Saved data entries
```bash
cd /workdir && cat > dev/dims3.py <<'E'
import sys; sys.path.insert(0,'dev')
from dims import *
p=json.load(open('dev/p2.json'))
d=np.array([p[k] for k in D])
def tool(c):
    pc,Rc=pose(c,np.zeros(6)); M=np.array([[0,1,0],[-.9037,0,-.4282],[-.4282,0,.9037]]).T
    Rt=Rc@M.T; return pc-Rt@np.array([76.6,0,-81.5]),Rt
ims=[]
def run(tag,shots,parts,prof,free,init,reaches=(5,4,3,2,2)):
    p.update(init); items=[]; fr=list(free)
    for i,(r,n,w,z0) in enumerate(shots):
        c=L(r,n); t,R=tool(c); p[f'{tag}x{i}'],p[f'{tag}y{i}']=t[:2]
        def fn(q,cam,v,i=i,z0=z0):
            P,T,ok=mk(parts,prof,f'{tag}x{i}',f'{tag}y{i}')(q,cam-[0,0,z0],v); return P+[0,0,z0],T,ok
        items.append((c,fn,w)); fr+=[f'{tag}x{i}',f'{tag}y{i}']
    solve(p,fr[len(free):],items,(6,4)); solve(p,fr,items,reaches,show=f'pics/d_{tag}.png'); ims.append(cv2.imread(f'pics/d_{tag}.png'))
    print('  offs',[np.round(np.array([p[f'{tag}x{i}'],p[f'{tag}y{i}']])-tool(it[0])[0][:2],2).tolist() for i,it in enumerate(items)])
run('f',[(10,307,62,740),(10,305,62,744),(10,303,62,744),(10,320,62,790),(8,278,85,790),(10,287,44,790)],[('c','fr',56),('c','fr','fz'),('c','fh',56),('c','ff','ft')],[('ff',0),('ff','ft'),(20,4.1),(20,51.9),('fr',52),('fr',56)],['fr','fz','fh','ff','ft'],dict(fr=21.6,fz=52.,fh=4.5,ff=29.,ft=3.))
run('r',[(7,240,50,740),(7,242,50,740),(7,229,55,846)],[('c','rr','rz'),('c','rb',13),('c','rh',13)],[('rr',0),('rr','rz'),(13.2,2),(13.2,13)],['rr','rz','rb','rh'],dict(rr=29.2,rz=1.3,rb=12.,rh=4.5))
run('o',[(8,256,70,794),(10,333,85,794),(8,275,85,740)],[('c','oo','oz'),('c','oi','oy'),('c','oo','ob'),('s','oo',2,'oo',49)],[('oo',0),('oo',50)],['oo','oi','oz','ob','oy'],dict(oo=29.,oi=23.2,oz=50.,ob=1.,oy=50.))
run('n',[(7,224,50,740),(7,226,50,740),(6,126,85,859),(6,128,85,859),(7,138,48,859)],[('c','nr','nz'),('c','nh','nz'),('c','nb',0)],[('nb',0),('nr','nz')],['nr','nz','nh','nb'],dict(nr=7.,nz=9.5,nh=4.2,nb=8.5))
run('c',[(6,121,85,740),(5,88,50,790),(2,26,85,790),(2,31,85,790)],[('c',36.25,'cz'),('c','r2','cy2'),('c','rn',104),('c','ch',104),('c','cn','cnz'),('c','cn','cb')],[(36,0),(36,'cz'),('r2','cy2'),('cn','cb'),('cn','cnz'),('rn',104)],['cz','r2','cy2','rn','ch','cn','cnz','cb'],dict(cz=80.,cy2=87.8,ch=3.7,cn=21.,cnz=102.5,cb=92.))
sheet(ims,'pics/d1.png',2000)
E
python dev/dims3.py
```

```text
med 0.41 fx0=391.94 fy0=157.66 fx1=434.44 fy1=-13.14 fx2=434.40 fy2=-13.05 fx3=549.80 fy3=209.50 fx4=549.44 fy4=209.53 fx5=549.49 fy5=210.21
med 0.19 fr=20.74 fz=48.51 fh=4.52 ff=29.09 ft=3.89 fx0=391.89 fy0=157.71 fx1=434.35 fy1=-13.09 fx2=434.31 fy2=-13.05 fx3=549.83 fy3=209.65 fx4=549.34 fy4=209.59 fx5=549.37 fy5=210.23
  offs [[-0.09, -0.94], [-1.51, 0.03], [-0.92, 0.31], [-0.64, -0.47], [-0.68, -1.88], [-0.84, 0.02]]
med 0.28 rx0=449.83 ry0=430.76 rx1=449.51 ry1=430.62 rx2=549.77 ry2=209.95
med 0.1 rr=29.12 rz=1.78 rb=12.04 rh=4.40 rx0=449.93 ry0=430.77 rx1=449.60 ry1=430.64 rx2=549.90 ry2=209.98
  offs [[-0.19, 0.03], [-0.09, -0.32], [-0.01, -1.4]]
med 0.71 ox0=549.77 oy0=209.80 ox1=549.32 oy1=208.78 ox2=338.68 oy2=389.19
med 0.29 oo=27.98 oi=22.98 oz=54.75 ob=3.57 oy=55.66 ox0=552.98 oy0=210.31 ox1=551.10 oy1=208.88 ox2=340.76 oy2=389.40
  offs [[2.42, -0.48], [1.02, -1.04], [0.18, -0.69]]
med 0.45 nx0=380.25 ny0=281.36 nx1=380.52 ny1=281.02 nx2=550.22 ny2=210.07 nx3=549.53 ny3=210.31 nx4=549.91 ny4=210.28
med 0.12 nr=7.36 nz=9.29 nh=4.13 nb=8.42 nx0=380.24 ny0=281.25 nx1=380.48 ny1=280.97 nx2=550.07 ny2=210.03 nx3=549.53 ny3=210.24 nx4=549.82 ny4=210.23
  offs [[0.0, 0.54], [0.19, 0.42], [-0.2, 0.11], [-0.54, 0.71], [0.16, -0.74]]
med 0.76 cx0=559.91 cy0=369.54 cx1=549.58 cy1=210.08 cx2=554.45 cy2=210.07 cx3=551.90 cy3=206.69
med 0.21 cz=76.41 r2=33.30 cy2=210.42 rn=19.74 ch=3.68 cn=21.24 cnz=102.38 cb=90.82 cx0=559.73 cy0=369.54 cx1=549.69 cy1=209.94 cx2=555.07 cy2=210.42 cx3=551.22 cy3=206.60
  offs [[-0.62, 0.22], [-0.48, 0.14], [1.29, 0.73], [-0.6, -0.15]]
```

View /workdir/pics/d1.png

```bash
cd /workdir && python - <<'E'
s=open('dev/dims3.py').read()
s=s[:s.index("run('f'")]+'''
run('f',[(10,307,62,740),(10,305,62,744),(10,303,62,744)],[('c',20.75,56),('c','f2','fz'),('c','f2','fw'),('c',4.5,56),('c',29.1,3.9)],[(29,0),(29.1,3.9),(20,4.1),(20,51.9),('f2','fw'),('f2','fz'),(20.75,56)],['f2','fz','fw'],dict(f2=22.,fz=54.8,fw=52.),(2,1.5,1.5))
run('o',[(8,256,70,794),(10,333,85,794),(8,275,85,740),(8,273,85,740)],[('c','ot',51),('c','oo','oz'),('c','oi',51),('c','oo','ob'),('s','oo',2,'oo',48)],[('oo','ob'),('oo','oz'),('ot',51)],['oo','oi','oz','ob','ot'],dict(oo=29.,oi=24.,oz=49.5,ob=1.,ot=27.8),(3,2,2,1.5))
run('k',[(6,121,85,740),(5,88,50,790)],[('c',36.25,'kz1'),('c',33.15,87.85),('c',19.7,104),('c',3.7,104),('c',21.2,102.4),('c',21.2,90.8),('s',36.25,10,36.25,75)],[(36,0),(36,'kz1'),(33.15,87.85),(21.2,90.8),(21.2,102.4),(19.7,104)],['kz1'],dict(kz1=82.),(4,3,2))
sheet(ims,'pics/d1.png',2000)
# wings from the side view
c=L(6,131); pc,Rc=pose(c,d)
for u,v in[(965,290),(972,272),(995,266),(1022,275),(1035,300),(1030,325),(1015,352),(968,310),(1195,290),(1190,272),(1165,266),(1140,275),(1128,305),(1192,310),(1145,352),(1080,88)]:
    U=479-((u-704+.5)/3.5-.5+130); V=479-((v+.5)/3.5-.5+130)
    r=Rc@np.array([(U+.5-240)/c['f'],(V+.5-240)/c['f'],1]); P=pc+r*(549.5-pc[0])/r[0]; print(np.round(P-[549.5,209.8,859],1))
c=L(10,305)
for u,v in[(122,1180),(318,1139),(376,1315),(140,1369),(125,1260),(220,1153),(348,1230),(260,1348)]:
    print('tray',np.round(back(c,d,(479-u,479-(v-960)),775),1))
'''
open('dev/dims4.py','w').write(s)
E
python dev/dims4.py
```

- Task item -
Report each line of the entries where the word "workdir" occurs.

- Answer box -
cd /workdir && cat > dev/dims3.py <<'E'
View /workdir/pics/d1.png
cd /workdir && python - <<'E'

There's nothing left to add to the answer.